Did you know……………………
- Fats found in naturally occurring foods (animal products and oils) are often a mixture of many fatty acids not just 1 type e.g 54% fat in steak is non saturated, 70% chicken fat unsaturated, 60% in lard unsaturated
- The body needs all fats!! Just as body needs to move in all 3 planes, and obtain a variety of nutrients from a varied source of foods. ( not trans fats however)
- Omega 3 (eases depression, lowers triglyceride levels, reduces inflammation- As little as three grams of fish oil supplements per day is enough to reduce inflammation in many forms, eliminates joint pain, improve skin, promotes weight loss, reduces DOMS, reduces heart disease, stabilises mood, improves focus and brain function)
- Saturated fats are required for assimilation of omega 3 fatty acids
- Trans fats increase the size and number of fat cells ( look for trans fats or ‘hydrogentade veg oil’ on packages).
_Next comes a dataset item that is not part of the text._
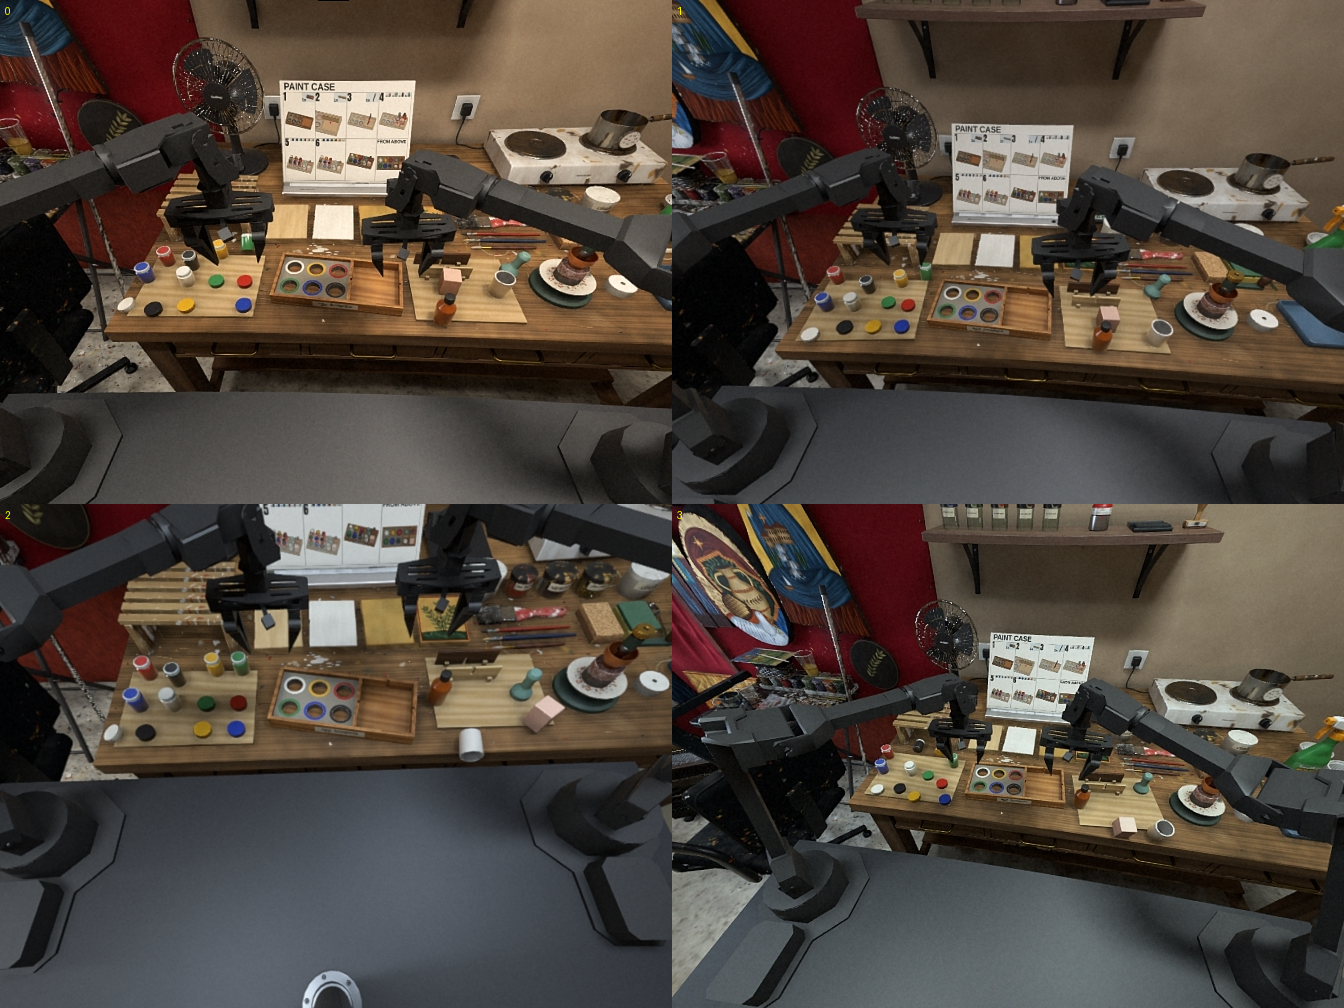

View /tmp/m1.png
This is not a positive response.
- Trans fats can prevent glucose absorption into cells and liver, therefore increasing blood glucose levels and subsequent insulin levels .
- Eating fat helps you lose fat………fat stored in the body’s peripheral tissues—around the belly, thighs, or butt (also called subcutaneous fat)—can’t be burned efficiently without “newly ingested” fat to help the process (according to researchers at Washington University School of Medicine in St. Louis. Dietary fat helps break down existing fat by activating PPAR-alpha and fat-burning pathways through the liver)
**Fat types
- Unsaturated Fatty Acids: Consisting of both monounsaturated fatty acids (MUFAs) and polyunsaturated fatty acids (PUFAs)
MUFAs are found in vegetable oils, nuts, seeds, olives, and avocadoes (good anti inflammatory properties and stabilise blood sugar)
PUFAs are found in vegetable oils, fish, and seafood. (Omega-3 and omega-6 fatty acids are two PUFAs that can only be obtained through diet and are called “essential fatty acids.”) We need to increase the amount of omega 3 acids in our diet as even in our current diet we have an out of balance ratio of omega 6:3= up to 25:1! (3:1 is optimal) We should increase the amount of dark greens and fish oils to balance out the degree of omega 6 from vegetable oils used in cooking and processed foods and grain fed meat.
Saturated Fatty Acids: Found primarily in foods from animal sources such as meat and dairy products, they are usually solid at room temperature. Some vegetable oils such as coconut, palm kernel, and palm oil also contain saturated fat. We should eat moderate amounts as part of a healthy diet. It is advisable to look for healthier options of meat here such as grass fed beef and free range chicken. Barn and battery raised chickens are actually quite fatty meats due to the speed that they are reared. Organic hormone free meats is also desirable as the toxins from hormones are stored in the fat of the animals and then ingested by us!
Trans Fatty Acids: these are found in most processed and man made foods. Chemically processed vegetable oils, they are semi solid at room temperature and are used in some margarines, fried foods, and processed foods to enhance flavour, texture, and shelf life. Also called “partially hydrogenated” oils, they should be avoided like the plague they are.
The fat summary:-
- Eat fish x3/week
- Fish oil supplement (see Metagenics article)
- Use organic butter
- Fry in coconut oil
- Remove veg oil for cooking and baking, use olive oil cold on salads
- Avoid high grain consumption (includes grain fed meat) as high in omega 6=pro inflammatory
- Eat grass fed red meat (good source omega 3)
- Ensure fat is in every meal and snack. Feel full, have steady energy all day long.
- Stock up on dark leafy greens and nuts
Don’t fear the fat! It is not the enemy.